CRC Advisors, a public relations firm founded in 2020 by Leonard Leo and his longtime associate, Greg Mueller, evolved out of Mueller’s existing conservative communications firm CRC Strategies, which formerly assumed the names CRC Public Relations and Creative Response Concepts. Virtually all of Leo’s nonprofit groups, including America Engaged, have paid CRC for public relations work over the years.
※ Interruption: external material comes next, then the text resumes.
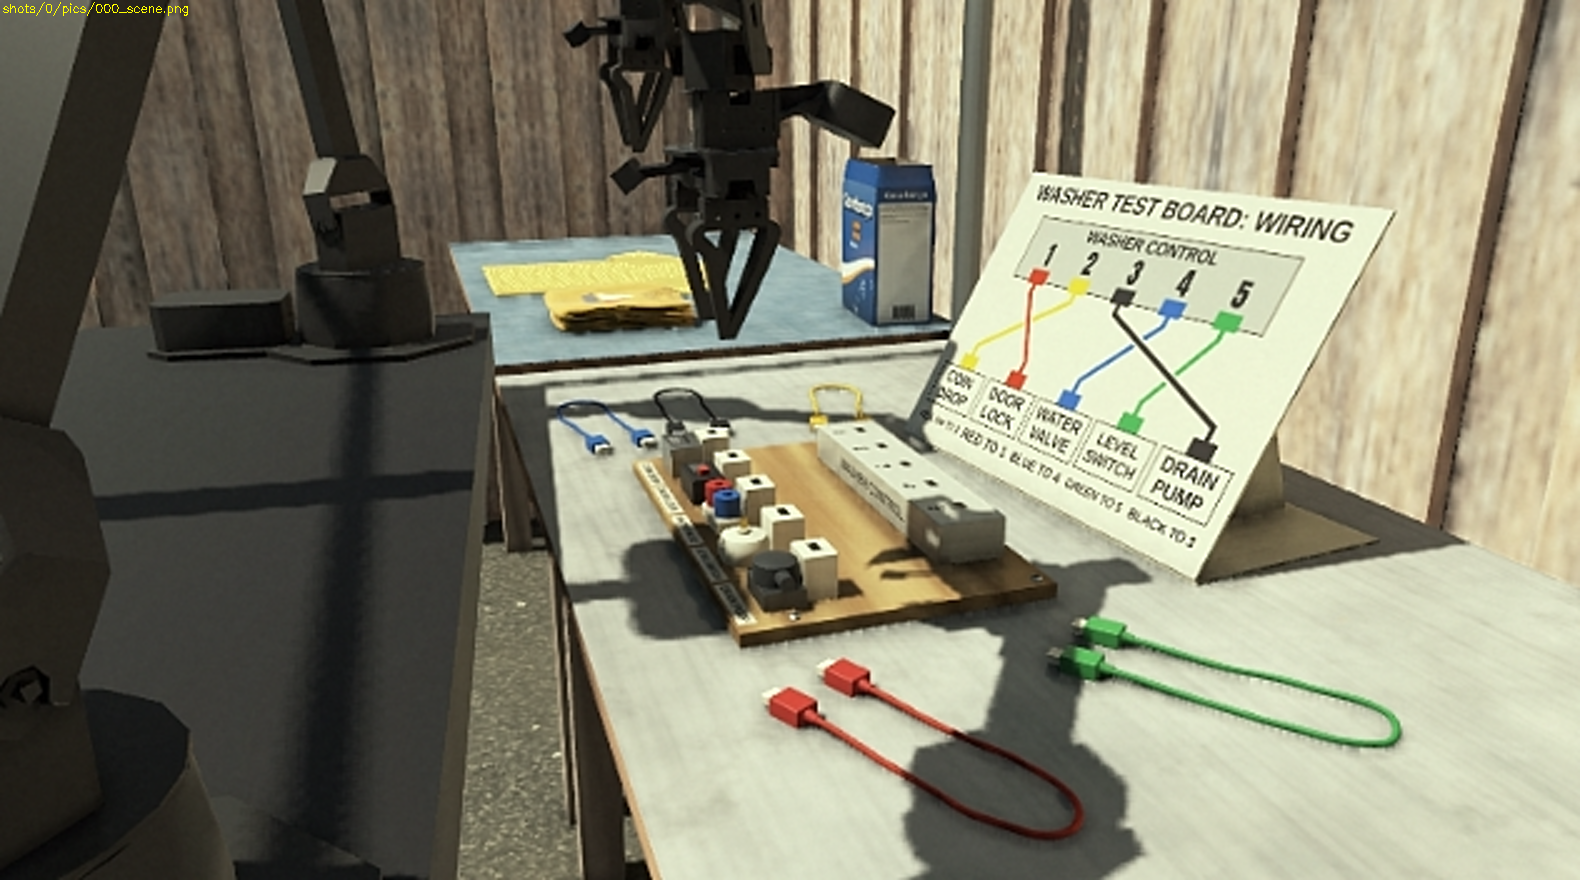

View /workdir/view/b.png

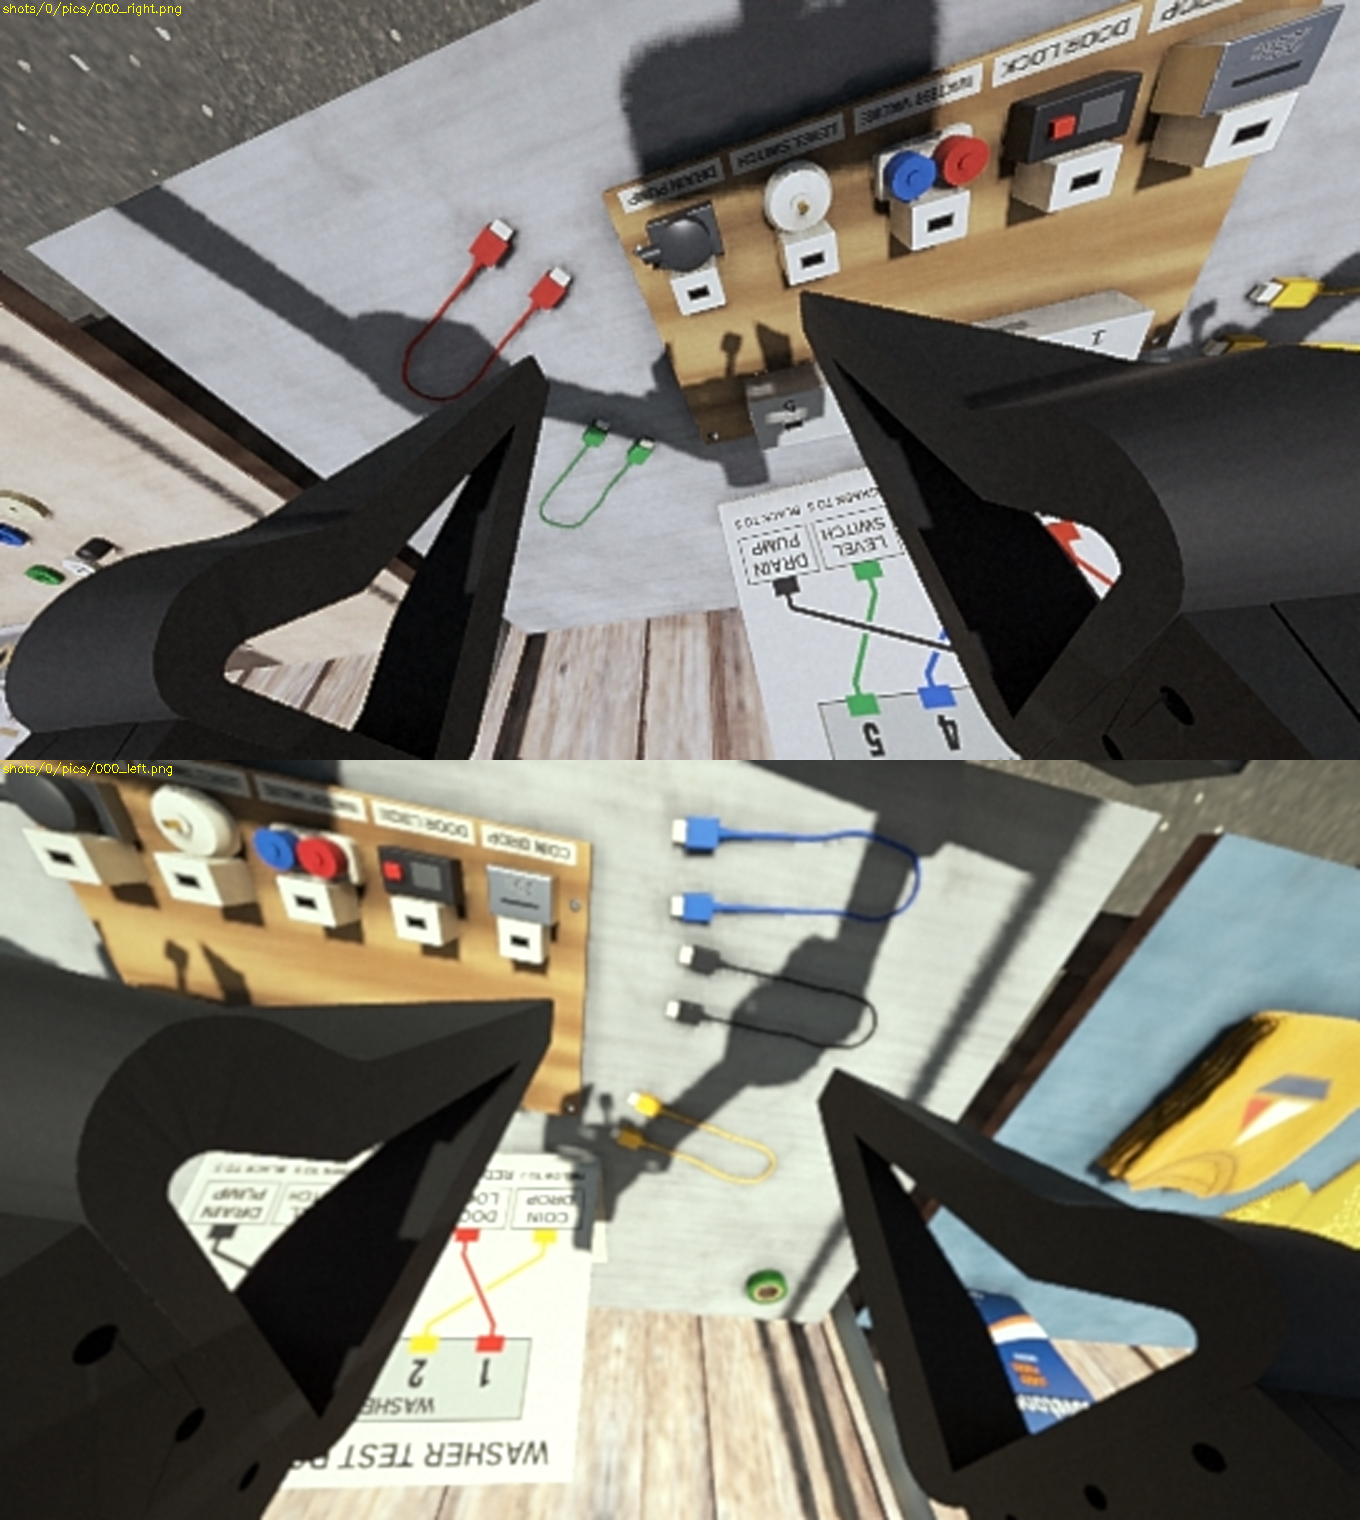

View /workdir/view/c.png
Organization | Amount | Year |
Creative Response Concepts | $600,251 | 2019 |
Creative Response Concepts | $760,303 | 2018 |
Creative Response Concepts | $150,000 | 2017 |
TOTAL | $1,510,554 |
America Engaged’s legal services contractor was Holtzman Vogel Josefiak Torchinsky, a boutique law firm that represents “some of the nation’s largest super PACs and their related nonprofits” on the conservative side, including American Crossroads, Americans for Prosperity, the Honest Elections Project, and the Freedom and Opportunity Fund, among others. Holtzman Vogel also represented the BH Fund. According to McClatchy, Holtzman Vogel “specializ[es] in creative legal maneuvers that allow donors to fund conservative causes to remain anonymous.”
In 2022, it was revealed that Marble Freedom Trust, a newly identified organization helmed by Leonard Leo, received a $1.6 billion dollar donation from Chicago manufacturing magnate Barre Seid. In the tax filing that revealed the donation, America Engaged, BH Fund, and the Rule of Law Trust were identified as “related entities” to Marble Freedom Trust.
In the 2017 and 2018 tax filings for America Engaged, the organization listed the Freedom and Opportunity Fund as a related entity.